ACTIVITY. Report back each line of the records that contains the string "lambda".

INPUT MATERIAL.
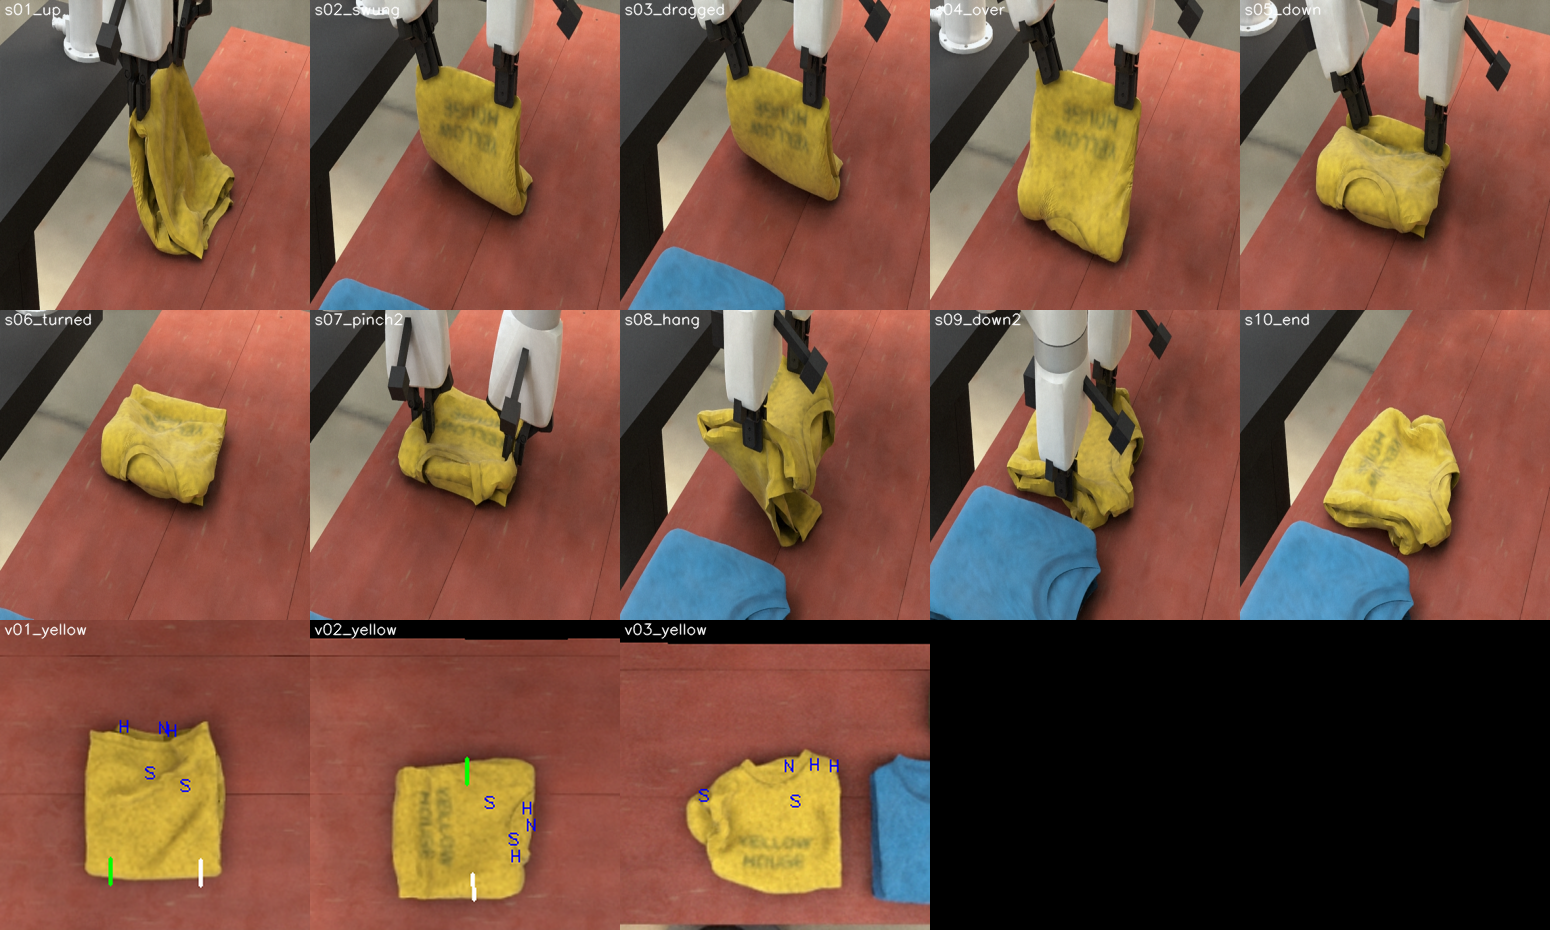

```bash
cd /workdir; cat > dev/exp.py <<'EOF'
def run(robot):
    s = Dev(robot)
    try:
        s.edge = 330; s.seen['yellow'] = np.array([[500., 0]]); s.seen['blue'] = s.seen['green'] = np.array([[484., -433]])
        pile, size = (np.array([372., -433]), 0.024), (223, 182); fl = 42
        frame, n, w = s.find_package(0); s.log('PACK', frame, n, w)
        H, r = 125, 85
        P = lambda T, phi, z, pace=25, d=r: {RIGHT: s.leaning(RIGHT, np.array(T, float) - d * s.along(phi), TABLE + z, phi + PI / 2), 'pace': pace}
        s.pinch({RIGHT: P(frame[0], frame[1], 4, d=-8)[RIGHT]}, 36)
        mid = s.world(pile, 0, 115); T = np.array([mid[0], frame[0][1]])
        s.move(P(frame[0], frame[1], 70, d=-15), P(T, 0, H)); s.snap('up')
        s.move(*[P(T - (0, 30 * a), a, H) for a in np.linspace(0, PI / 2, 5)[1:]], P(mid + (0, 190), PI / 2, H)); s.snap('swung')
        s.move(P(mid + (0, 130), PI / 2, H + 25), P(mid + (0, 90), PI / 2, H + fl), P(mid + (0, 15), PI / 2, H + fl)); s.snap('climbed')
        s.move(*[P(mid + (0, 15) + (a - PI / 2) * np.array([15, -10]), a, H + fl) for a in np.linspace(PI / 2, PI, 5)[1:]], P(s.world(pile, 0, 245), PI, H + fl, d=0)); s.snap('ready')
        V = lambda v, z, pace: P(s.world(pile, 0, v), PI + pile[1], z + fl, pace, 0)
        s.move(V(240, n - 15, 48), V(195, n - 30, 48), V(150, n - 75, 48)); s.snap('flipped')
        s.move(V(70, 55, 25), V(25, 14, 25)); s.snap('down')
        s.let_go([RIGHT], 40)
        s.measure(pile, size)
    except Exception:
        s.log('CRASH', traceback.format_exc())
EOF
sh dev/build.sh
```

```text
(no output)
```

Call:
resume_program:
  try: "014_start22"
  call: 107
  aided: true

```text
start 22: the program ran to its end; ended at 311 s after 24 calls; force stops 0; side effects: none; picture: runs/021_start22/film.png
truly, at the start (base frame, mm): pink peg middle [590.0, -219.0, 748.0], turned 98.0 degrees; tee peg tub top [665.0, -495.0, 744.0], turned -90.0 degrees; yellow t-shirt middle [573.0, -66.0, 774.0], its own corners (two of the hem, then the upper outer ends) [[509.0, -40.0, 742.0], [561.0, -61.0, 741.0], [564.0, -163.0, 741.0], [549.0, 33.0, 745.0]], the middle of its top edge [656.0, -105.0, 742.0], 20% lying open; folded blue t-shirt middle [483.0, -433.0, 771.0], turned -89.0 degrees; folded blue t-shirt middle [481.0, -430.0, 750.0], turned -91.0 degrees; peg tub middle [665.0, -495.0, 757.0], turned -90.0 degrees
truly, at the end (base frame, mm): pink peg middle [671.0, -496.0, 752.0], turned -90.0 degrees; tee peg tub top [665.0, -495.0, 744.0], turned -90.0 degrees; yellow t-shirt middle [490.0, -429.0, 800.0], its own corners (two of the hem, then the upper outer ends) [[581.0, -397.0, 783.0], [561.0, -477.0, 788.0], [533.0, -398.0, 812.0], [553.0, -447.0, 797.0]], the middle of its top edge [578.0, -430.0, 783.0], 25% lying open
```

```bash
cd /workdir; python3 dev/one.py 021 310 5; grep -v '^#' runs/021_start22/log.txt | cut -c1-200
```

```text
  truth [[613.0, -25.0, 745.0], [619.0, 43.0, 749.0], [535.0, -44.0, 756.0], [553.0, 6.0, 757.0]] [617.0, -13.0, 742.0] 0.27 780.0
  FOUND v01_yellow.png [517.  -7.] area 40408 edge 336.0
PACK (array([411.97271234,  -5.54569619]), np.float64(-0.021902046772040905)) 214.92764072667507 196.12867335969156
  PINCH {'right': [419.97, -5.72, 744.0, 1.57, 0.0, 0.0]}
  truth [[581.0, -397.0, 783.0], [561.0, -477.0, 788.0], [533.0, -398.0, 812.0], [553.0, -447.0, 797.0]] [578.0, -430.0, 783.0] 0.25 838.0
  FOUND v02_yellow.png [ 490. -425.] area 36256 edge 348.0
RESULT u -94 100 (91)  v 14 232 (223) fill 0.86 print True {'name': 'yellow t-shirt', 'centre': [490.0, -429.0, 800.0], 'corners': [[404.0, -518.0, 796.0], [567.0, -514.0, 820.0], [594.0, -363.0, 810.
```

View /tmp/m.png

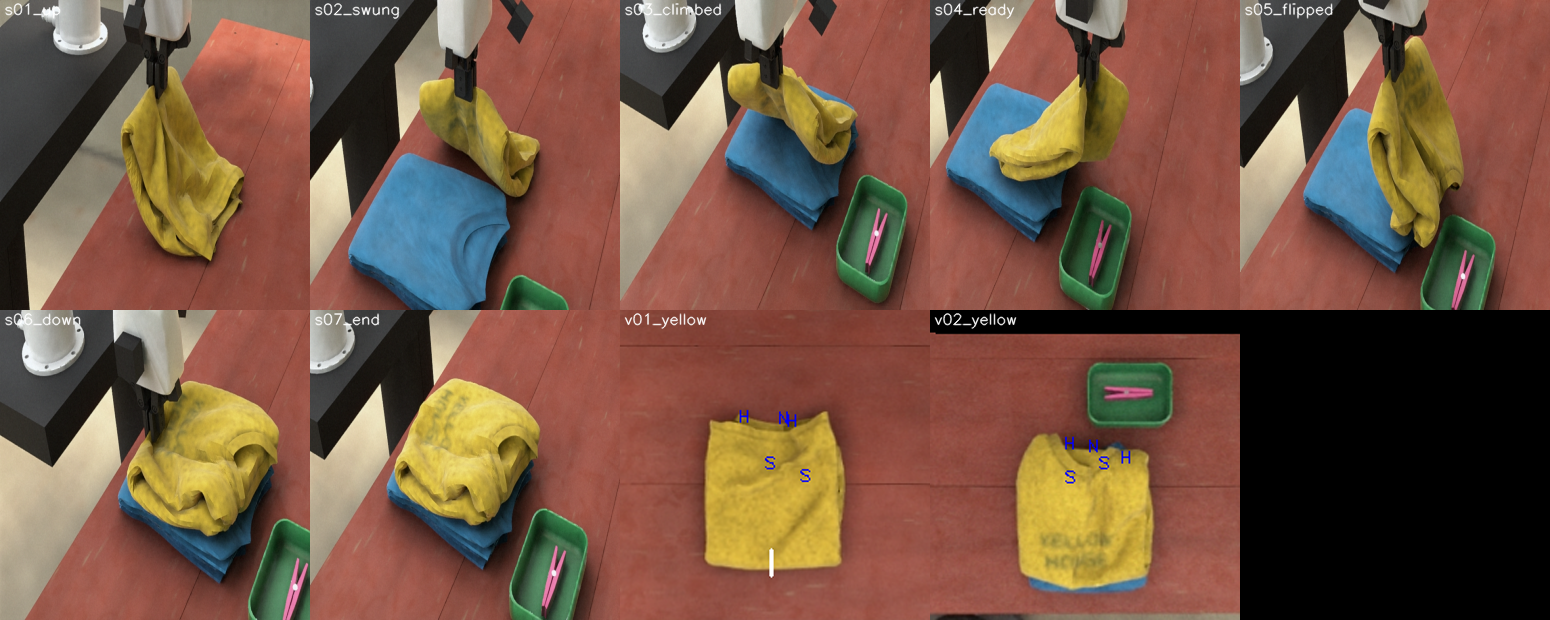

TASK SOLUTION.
        P = lambda T, phi, z, pace=25, d=r: {RIGHT: s.leaning(RIGHT, np.array(T, float) - d * s.along(phi), TABLE + z, phi + PI / 2), 'pace': pace}
        V = lambda v, z, pace: P(s.world(pile, 0, v), PI + pile[1], z + fl, pace, 0)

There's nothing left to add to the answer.